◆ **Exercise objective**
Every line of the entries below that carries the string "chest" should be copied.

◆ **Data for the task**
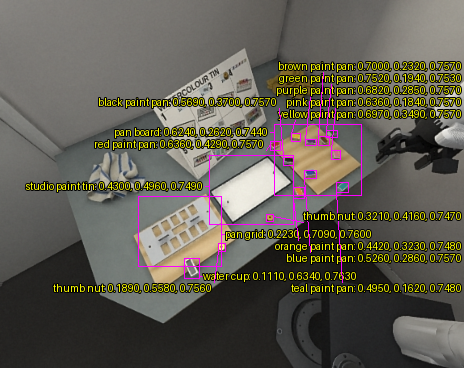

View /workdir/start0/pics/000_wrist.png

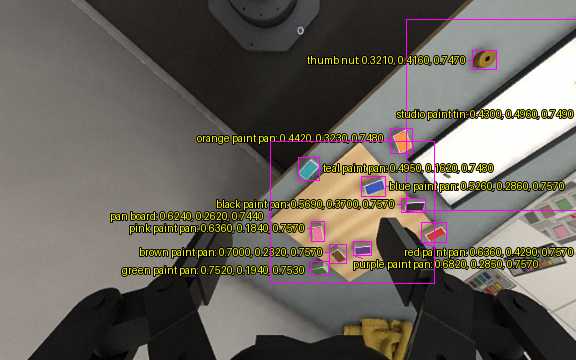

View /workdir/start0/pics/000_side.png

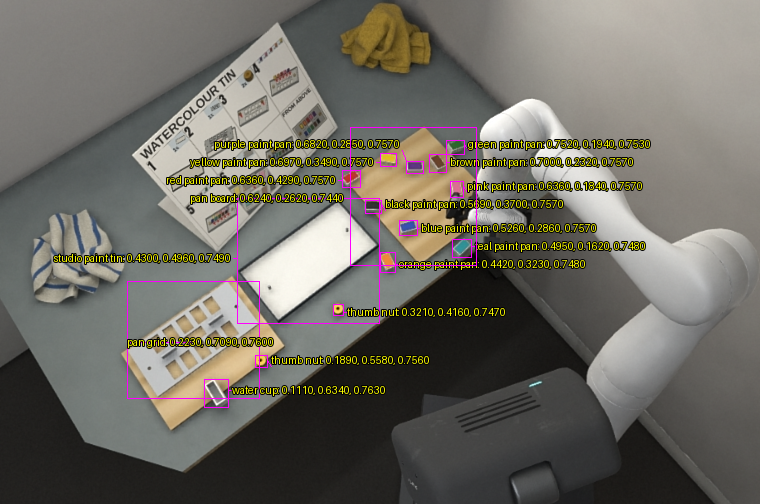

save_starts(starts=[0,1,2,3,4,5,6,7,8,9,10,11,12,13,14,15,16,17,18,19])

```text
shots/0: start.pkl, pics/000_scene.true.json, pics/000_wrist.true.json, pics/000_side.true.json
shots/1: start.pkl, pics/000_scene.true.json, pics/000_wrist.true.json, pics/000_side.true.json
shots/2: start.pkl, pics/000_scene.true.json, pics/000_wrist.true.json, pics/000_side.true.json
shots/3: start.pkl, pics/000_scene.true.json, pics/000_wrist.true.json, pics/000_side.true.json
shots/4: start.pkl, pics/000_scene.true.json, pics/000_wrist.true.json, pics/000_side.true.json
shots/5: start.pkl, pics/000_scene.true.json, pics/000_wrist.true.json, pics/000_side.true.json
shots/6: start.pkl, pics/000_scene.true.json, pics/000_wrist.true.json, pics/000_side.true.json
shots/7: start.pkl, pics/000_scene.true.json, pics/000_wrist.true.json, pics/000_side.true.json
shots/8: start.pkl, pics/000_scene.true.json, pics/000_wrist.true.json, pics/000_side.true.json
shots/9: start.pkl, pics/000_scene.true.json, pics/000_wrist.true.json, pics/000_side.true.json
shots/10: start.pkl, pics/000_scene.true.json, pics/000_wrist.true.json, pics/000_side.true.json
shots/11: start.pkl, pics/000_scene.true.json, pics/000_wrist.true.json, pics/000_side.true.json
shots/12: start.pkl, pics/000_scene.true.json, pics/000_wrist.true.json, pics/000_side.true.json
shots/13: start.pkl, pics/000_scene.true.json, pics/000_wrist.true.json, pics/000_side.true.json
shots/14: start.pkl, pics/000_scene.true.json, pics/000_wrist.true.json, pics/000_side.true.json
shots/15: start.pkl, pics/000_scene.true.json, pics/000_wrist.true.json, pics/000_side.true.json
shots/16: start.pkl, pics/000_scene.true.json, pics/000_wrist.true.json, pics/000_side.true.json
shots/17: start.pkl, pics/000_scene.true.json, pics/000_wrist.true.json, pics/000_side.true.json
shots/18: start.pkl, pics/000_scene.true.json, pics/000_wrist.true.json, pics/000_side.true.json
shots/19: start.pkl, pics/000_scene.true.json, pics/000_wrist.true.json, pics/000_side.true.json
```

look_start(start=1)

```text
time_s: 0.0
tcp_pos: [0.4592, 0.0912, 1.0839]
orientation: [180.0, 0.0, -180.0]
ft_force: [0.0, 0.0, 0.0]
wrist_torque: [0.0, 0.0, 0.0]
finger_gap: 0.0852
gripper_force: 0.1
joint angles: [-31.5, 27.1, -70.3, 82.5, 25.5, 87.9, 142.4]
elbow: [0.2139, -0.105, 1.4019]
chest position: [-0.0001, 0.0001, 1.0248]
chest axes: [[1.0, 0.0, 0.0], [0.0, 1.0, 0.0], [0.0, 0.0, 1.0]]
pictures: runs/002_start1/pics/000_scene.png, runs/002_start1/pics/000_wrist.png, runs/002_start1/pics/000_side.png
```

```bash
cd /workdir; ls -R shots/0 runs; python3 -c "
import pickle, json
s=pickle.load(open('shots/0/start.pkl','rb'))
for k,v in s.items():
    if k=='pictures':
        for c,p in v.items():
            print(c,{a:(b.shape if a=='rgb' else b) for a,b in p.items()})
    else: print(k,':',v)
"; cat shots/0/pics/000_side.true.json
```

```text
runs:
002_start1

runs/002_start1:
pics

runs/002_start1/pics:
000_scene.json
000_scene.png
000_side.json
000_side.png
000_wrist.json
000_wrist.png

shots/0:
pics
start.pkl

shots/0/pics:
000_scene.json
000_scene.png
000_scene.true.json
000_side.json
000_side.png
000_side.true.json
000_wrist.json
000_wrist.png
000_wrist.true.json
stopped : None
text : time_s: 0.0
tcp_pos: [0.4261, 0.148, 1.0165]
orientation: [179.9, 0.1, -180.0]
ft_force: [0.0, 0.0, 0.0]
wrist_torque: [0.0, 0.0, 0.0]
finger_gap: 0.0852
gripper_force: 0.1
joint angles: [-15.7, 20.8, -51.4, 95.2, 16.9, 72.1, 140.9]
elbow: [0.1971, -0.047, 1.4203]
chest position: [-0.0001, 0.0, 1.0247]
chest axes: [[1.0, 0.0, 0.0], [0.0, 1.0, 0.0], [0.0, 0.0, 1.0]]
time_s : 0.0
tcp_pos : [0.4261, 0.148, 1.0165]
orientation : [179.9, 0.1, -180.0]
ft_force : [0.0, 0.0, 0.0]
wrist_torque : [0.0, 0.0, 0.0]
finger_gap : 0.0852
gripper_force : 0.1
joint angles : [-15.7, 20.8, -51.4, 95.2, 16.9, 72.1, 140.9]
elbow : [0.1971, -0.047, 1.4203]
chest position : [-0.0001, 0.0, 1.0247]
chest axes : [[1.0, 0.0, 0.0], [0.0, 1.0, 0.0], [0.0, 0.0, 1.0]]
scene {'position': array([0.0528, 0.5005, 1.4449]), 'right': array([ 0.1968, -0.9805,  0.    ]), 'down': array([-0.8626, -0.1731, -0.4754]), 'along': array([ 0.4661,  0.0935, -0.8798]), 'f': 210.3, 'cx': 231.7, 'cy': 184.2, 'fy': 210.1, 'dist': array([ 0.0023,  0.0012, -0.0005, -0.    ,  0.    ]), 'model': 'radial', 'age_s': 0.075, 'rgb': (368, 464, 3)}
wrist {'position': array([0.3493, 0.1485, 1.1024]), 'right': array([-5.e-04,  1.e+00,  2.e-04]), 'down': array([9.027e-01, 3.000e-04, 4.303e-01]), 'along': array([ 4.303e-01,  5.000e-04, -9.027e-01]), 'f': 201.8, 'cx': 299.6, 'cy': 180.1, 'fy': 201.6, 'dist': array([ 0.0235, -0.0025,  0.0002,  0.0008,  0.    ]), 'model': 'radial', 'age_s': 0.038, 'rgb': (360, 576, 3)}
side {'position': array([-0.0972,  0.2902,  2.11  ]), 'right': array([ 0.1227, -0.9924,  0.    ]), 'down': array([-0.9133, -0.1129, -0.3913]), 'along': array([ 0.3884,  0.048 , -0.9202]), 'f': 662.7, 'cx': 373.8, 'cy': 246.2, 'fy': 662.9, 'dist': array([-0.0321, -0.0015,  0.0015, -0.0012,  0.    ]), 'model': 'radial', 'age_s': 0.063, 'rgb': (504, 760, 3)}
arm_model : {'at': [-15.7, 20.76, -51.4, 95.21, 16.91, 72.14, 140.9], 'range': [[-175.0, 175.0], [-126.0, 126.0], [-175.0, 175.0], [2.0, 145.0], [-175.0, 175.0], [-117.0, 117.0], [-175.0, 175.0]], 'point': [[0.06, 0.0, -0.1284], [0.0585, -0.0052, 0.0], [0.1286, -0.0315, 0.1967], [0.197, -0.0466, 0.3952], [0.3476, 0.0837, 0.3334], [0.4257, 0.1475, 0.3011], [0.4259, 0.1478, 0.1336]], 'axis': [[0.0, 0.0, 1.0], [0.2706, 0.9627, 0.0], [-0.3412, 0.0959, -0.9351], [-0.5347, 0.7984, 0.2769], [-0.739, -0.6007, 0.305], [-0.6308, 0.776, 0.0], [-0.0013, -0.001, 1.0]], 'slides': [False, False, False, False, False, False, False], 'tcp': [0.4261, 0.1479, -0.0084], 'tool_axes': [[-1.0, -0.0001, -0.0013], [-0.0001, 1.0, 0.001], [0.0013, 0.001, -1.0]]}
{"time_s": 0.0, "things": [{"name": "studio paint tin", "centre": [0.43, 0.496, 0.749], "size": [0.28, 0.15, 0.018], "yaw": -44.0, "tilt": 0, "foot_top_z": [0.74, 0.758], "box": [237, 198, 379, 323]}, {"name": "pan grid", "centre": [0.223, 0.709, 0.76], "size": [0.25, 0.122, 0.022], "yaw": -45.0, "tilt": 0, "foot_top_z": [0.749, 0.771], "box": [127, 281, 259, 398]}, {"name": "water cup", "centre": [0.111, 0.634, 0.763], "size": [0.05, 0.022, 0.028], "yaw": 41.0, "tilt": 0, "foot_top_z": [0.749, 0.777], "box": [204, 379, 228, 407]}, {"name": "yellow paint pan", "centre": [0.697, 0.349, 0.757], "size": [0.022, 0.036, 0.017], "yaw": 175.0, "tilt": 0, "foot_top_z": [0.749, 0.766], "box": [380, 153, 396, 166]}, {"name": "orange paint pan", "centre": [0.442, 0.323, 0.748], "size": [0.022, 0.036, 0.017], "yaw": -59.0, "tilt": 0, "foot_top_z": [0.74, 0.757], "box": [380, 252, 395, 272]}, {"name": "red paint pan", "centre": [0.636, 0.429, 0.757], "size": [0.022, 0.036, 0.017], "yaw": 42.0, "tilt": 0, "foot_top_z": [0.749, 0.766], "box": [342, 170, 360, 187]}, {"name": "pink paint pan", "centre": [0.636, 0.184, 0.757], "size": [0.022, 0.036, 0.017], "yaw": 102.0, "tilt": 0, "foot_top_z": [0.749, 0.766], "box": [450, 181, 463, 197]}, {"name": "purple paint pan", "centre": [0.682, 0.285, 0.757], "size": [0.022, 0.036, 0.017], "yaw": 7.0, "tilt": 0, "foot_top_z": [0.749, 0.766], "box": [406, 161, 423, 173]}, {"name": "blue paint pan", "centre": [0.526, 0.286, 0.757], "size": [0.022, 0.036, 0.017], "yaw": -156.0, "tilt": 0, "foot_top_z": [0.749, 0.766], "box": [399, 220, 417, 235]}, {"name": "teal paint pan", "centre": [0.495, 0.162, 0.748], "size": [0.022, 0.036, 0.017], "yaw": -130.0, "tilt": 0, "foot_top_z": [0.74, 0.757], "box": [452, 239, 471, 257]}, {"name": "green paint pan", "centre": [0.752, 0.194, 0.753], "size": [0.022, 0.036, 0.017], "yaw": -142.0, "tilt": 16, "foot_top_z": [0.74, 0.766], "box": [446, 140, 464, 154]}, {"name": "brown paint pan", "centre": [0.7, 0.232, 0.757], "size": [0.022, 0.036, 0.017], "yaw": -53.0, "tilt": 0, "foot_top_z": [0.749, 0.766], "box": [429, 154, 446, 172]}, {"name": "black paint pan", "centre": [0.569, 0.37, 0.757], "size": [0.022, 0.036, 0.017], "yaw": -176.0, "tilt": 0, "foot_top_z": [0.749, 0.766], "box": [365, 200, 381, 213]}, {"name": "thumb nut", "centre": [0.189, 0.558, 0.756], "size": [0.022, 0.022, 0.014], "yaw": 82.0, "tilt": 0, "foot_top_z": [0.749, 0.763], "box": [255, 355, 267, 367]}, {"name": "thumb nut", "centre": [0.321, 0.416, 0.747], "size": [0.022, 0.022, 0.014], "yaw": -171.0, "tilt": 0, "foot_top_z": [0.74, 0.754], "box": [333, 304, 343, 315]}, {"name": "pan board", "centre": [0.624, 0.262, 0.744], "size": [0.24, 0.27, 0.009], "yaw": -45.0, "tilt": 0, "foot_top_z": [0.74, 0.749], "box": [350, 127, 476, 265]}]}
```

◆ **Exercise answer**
chest position: [-0.0001, 0.0001, 1.0248]
chest axes: [[1.0, 0.0, 0.0], [0.0, 1.0, 0.0], [0.0, 0.0, 1.0]]
chest position: [-0.0001, 0.0, 1.0247]
chest axes: [[1.0, 0.0, 0.0], [0.0, 1.0, 0.0], [0.0, 0.0, 1.0]]
chest position : [-0.0001, 0.0, 1.0247]
chest axes : [[1.0, 0.0, 0.0], [0.0, 1.0, 0.0], [0.0, 0.0, 1.0]]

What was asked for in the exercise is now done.